Freshwater drum, often overlooked by anglers, are actually one of the strongest and most delicious fish you can catch in freshwater. In this comprehensive guide, we’ll show you how to catch freshwater drum and share some mouthwatering recipes to fully appreciate these tough fighters.
Freshwater Drum: A Hidden Gem
Freshwater drum, also known as croaker, grinder, or gray bass, are native to North and Central America. Despite their wide distribution, they are most commonly found in the large lakes and rivers near the Appalachian Mountains. In fact, they inhabit more than 40 percent of the freshwater lakes and rivers across the United States. These fish have gained popularity not only for their flavor but also for their impressive fighting abilities.
Range and Habitat of Freshwater Drum
Freshwater drum have one of the largest ranges of any freshwater fish in North America, spanning from Hudson Bay to Panama. In the United States, their range extends from the Atlantic Coast to central Wyoming and beyond. These fish thrive in deep, cold water, particularly in large rivers and lakes. They prefer substrates such as gravel beds, rocky outcroppings, and sandy bottoms.
Feeding Habits of Freshwater Drum
Freshwater drum are opportunistic feeders and will devour almost anything in their path. They have molar-style teeth that allow them to crush the shells of mussels, clams, and crayfish. Interestingly, they are the only native North American fish that can eat invasive zebra mussels, thus helping to control their population. Additionally, the crushed shells of these mollusks create an ideal environment for other fish species to lay their eggs.
Best Baits to Catch Freshwater Drum
When it comes to bait selection, freshwater drum are not picky eaters. They will bite on a wide variety of options. Nightcrawlers, crickets, shad, shiners, and crawdads are all effective choices for live bait. If you prefer lures, consider using lead head jigs, spinnerbaits, or spoons. The key is to experiment and find what works best for you.
Seasons for Freshwater Drum Fishing
The best time to catch freshwater drum depends on the season and your location. In the spring, drum spawn in slow-moving pools adjacent to fast water. Look for eddies or areas of slow-moving water near the main channel. Live bait such as worms, shiners, and crawdads are highly effective during this time. In the summer, drum seek deeper sections of lakes and rivers. Try dropping your bait into deep river channels or near rock outcroppings. Fall is similar to spring, with drum migrating up tributaries and feeding heavily before winter. And speaking of winter, drum will be found in the deeper sections of lakes, up to 60 feet below the surface.
Best Time of Day for Freshwater Drum Fishing
In the summer, early mornings and late afternoons near sunset are the prime times to catch drum. During winter, drum bite all day since they reside in deeper water. The best time of day to catch drum depends on the season and latitude. In general, early mornings and evenings are the most productive.
Tips for Successful Freshwater Drum Fishing
- Bass lures, such as ned rigs and dropshots, are effective in catching drum too.
- Focus on the water depth, as drum prefer deeper sections in the summer.
- Pay attention to the structure, as drum are often found near gravel beds, sandbars, and rocky outcroppings.
- Look for evidence of crayfish, mussels, and zebra mussels to locate drum.
- Fish along strong currents, as drum wait for an easy meal in still waters.
- Try using jigs typically used for walleye, with a slow retrieve and occasional jerks.
- Fish during sunrise and sunset for increased chances of success, especially in the summer.
- Simplify your approach by fishing with a hook and bait on the bottom for a relaxing experience.
- Set the hook as soon as you feel a bite, as drum tend to swallow the bait quickly.
- Don’t overlook shorelines, especially those with rock outcroppings and sandy pockets.

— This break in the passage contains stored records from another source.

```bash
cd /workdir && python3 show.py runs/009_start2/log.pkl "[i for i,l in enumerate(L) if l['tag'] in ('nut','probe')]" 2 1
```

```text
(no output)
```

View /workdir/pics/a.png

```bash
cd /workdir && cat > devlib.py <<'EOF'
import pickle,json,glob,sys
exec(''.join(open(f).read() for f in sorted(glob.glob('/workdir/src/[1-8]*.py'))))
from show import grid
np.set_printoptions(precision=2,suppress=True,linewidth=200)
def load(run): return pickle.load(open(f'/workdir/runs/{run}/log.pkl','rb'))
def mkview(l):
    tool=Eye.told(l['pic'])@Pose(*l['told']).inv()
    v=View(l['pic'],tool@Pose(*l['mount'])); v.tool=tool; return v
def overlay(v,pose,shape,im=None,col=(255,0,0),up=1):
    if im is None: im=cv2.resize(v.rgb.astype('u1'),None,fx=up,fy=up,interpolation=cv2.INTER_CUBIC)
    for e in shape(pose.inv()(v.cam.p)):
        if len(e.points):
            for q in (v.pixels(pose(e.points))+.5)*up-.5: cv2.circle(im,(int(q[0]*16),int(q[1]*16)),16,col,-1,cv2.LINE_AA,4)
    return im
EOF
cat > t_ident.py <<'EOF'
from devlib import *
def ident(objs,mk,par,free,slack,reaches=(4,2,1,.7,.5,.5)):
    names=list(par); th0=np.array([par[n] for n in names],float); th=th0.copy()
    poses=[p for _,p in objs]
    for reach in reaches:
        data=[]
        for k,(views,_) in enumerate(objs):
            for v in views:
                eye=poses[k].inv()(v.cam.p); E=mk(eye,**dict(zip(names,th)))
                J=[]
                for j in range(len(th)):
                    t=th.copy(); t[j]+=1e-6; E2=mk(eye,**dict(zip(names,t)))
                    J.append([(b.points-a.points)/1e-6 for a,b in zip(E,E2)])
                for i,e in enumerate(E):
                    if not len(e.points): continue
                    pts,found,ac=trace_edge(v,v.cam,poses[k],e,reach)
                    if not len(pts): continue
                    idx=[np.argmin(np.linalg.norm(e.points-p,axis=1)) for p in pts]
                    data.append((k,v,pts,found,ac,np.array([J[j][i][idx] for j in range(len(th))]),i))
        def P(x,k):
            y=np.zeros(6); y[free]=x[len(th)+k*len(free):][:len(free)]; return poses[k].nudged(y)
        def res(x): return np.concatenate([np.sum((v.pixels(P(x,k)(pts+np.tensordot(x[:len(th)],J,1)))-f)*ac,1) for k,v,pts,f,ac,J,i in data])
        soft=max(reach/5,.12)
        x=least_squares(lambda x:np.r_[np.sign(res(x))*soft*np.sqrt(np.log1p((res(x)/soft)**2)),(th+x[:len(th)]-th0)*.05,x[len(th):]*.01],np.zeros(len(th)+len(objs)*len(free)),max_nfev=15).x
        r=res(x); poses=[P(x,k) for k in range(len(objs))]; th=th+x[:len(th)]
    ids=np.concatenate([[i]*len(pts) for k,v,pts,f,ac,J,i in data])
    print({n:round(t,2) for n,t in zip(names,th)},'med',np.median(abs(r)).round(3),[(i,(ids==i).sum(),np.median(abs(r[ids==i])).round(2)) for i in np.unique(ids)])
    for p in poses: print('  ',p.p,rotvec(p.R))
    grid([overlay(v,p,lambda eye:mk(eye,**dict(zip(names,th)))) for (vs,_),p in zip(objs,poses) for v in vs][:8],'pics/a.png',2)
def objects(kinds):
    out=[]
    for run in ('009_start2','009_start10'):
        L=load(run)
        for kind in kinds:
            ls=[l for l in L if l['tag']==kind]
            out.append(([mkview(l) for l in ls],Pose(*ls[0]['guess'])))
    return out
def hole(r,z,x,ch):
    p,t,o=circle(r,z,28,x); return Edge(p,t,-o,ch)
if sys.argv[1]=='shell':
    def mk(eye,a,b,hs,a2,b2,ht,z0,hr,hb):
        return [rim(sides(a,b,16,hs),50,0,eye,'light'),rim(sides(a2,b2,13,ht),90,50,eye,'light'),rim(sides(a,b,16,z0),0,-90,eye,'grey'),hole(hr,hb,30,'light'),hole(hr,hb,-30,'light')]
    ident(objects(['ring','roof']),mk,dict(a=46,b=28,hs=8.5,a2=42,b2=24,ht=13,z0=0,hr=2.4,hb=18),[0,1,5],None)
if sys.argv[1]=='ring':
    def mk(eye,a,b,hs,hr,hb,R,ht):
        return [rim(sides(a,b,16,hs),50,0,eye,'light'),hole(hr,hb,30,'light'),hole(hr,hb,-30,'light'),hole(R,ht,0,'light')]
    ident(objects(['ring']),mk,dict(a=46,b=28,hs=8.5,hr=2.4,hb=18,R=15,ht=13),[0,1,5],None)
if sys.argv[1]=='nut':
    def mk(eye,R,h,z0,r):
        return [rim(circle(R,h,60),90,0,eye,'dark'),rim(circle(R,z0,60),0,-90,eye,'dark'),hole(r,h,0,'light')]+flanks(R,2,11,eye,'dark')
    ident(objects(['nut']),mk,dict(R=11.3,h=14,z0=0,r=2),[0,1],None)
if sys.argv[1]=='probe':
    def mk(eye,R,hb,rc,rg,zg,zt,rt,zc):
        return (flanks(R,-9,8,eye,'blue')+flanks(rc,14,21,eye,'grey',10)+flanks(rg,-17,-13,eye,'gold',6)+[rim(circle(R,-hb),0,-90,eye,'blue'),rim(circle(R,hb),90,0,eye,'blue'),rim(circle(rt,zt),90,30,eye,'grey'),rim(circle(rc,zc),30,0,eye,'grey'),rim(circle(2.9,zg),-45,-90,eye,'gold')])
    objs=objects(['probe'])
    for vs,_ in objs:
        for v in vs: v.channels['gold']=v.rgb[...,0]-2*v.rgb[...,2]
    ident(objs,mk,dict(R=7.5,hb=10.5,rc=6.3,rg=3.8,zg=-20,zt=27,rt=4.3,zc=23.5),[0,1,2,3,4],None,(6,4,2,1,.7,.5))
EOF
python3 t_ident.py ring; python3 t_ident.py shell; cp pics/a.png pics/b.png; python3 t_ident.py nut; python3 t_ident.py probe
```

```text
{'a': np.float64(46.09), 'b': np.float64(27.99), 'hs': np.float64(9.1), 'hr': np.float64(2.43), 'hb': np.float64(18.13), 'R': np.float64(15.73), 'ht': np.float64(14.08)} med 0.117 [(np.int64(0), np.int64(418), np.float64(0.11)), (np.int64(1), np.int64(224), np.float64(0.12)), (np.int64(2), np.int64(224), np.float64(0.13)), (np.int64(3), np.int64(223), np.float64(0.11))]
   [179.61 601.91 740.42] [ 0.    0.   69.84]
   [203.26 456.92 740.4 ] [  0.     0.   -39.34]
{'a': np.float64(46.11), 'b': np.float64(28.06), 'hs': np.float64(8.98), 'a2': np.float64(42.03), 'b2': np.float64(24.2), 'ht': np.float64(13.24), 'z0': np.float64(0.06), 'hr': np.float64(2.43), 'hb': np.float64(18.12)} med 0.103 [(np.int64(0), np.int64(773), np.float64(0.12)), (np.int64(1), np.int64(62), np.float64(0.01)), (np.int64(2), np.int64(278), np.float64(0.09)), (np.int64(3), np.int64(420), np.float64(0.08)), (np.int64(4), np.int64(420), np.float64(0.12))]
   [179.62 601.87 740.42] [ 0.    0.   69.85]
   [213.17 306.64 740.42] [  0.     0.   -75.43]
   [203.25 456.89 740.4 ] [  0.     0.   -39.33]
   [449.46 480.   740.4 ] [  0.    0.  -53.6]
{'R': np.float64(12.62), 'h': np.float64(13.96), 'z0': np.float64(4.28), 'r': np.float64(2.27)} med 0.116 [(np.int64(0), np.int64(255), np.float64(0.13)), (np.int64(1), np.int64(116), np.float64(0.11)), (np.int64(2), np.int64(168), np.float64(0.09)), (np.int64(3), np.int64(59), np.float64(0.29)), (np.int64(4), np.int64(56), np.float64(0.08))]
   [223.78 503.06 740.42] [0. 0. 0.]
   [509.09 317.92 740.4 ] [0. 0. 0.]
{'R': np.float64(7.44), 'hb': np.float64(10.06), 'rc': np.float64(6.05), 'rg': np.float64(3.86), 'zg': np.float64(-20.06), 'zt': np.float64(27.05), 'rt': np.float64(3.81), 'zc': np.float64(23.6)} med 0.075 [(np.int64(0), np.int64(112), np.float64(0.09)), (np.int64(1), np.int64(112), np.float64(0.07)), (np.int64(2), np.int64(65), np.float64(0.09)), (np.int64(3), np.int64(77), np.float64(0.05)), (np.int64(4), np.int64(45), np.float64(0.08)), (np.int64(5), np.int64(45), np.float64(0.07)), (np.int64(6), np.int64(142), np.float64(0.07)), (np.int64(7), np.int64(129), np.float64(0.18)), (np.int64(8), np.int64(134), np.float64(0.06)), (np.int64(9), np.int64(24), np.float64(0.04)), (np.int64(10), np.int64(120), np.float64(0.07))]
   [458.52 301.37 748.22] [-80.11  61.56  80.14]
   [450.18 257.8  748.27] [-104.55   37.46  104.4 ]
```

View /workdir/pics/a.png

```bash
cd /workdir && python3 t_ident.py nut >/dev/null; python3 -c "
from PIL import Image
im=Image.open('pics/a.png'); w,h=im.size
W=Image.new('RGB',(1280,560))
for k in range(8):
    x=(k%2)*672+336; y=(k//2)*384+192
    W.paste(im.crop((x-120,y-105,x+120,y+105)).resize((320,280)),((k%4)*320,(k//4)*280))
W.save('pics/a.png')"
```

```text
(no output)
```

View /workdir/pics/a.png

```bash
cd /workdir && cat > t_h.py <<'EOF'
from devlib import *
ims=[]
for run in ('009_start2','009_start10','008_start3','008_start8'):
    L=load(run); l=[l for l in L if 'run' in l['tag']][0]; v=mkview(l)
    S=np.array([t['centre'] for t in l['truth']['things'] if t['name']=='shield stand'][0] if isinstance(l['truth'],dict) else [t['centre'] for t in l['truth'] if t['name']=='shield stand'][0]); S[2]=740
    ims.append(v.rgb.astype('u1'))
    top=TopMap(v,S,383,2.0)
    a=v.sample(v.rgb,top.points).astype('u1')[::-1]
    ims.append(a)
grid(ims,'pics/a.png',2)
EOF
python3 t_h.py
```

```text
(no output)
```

Handling Freshwater Drum and Their Edibility
When catching and releasing freshwater drum, avoid grabbing them by the gills. Instead, use a net to safely remove them from the water. For photographs, support the fish’s belly and hold the upper jaw gently. If you plan to keep and cook the drum, you’re in for a treat. Freshwater drum have firm white meat, are bone-free, and easy to fillet. They are particularly delicious when grilled. Try pan-frying or broiling them for a delightful culinary experience.
For detailed recipes, here are two mouthwatering options:
Pan-fried Freshwater Drum:
- Dip an 8 to 10-ounce fillet in beaten egg.
- Roll the fillet in a mixture of Panko bread crumbs, cayenne pepper, and black pepper.
- Fry the fillet in a hot skillet with olive oil until golden brown.
- Arrange four 8 to 10-ounce drum fillets on an oiled baking pan.
- Mix Dijon mustard, fresh cilantro, peppercorns, and white wine.
- Pour the mixture over the fillets and broil for about 10 minutes.
Remember to handle the fish with care and release any undersized or unwanted catch responsibly.
Now that you’re armed with the knowledge of catching and cooking freshwater drum, it’s time to hit the water and enjoy the thrill of landing these tough fighters. So grab your gear, follow these expert tips, and savor the incredible taste of freshwater drum. Happy fishing!